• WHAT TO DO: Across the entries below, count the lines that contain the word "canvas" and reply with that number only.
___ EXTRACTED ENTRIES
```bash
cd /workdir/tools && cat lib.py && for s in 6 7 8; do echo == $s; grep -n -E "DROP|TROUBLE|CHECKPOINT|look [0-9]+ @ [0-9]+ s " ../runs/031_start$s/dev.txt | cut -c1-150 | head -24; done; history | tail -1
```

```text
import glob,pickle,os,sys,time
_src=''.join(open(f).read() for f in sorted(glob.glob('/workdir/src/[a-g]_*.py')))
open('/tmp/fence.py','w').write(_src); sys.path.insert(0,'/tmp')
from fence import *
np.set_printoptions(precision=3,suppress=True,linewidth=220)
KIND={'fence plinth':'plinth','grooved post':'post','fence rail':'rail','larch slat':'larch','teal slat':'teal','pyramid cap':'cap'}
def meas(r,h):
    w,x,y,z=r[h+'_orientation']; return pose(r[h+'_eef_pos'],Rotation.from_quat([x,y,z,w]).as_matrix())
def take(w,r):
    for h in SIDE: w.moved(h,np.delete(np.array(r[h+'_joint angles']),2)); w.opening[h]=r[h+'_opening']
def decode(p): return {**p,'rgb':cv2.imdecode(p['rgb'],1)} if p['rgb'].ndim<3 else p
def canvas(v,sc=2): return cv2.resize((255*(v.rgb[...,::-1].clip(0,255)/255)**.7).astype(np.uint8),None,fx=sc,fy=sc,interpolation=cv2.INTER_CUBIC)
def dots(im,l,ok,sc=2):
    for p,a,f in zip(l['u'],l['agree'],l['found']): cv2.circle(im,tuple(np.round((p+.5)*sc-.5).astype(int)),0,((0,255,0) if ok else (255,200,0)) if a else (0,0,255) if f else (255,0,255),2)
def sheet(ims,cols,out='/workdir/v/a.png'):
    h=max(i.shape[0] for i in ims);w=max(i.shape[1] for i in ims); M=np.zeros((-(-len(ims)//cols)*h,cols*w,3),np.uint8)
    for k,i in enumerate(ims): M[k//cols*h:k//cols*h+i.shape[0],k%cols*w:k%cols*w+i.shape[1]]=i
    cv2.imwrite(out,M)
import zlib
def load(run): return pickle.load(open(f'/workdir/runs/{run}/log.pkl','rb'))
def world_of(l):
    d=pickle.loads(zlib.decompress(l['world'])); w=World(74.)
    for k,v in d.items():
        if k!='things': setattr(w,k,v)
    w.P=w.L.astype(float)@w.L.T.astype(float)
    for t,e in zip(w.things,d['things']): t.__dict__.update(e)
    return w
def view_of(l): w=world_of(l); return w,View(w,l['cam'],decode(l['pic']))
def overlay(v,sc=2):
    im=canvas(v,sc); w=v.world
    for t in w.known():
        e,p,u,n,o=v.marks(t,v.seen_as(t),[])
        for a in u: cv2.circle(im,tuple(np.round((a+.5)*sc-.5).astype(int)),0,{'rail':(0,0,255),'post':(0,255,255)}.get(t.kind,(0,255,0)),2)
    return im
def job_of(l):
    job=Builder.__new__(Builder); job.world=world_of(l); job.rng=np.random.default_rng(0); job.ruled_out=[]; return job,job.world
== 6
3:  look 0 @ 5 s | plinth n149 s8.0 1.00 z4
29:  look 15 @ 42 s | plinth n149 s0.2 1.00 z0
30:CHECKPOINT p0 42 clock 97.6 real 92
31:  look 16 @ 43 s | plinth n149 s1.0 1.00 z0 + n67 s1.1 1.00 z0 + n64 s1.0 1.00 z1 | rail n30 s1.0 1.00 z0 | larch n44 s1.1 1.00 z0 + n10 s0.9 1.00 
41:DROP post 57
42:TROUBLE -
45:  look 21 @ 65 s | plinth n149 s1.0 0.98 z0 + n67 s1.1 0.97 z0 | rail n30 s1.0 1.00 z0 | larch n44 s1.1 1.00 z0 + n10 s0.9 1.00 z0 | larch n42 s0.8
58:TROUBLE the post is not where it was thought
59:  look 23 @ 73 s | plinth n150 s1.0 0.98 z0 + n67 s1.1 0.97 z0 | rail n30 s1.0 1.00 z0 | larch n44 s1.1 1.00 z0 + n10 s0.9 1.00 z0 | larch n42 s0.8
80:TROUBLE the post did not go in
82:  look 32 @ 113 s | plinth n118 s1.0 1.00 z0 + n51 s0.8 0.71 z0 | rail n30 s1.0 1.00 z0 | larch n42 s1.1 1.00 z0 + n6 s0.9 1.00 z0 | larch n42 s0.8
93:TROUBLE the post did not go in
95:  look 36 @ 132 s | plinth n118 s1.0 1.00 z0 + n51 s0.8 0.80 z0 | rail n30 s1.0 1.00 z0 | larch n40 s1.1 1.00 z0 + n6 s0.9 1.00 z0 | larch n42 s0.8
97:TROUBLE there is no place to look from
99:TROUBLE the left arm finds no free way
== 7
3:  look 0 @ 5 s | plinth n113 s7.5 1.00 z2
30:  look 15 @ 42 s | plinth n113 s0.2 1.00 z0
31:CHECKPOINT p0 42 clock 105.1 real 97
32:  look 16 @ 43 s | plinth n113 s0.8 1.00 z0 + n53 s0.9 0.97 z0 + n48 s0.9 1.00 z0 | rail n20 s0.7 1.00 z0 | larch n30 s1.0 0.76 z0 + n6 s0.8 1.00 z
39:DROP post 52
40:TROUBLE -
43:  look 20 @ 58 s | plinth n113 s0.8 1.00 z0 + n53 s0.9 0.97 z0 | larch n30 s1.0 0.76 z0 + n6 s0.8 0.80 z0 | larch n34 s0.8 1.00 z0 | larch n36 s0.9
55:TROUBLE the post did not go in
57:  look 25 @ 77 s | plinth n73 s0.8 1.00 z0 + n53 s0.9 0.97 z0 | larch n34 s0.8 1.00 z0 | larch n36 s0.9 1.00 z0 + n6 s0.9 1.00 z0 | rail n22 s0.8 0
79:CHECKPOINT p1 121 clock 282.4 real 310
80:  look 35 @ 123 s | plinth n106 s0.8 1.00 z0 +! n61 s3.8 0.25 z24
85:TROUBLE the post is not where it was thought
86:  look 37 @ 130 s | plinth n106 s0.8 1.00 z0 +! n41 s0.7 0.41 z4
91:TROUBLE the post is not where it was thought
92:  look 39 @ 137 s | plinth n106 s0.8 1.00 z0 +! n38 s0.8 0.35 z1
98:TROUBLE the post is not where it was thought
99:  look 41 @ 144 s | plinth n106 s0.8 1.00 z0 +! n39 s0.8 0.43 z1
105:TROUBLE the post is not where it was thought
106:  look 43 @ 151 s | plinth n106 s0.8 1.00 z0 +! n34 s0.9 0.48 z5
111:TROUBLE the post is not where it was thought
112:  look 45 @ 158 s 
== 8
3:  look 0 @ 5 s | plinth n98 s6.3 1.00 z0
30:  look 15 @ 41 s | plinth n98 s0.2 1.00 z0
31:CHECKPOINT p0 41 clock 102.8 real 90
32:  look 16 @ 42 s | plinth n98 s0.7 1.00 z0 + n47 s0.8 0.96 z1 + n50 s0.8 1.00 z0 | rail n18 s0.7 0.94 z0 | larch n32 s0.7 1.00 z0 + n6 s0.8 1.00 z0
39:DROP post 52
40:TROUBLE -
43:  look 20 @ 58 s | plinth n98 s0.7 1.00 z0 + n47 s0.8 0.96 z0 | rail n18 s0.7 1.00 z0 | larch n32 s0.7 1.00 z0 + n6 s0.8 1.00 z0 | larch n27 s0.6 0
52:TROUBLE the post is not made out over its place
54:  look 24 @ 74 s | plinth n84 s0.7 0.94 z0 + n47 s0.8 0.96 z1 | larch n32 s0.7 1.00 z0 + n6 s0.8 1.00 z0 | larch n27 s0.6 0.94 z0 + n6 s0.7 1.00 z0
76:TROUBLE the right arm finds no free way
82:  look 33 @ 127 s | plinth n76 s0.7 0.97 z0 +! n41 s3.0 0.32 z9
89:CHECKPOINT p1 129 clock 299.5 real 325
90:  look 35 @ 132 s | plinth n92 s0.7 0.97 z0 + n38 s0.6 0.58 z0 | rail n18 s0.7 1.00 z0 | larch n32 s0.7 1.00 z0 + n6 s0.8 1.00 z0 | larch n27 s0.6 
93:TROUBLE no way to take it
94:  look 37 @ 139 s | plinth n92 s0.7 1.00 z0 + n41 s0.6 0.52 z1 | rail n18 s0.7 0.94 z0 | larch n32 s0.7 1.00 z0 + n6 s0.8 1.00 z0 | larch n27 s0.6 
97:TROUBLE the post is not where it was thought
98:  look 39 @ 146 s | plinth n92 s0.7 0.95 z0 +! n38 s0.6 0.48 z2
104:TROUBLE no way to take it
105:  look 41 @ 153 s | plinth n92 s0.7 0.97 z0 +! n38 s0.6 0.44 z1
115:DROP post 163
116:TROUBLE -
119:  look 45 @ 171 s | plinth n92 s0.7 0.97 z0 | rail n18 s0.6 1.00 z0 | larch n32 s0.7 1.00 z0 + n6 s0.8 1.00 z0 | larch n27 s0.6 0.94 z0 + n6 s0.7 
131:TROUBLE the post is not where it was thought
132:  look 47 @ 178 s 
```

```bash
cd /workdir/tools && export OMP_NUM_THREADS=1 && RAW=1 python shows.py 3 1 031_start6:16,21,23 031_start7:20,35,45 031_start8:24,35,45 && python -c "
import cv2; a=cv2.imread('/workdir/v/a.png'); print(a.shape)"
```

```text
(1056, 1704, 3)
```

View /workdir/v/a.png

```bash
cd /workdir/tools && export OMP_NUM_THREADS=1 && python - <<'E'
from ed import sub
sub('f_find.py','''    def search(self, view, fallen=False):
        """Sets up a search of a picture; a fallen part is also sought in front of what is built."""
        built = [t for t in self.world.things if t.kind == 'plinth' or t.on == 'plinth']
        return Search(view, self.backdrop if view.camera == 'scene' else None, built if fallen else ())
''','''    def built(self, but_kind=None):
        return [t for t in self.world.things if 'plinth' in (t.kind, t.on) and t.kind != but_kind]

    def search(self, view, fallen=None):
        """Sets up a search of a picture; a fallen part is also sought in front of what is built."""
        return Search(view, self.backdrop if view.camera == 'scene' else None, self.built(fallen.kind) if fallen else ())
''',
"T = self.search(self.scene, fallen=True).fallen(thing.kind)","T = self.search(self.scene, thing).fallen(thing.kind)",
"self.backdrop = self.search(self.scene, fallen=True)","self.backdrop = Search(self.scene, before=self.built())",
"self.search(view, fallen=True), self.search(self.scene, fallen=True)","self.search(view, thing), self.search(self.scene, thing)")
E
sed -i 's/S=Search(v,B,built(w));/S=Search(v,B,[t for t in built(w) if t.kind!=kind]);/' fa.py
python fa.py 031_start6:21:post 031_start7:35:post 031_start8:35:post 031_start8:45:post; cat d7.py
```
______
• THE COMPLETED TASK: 2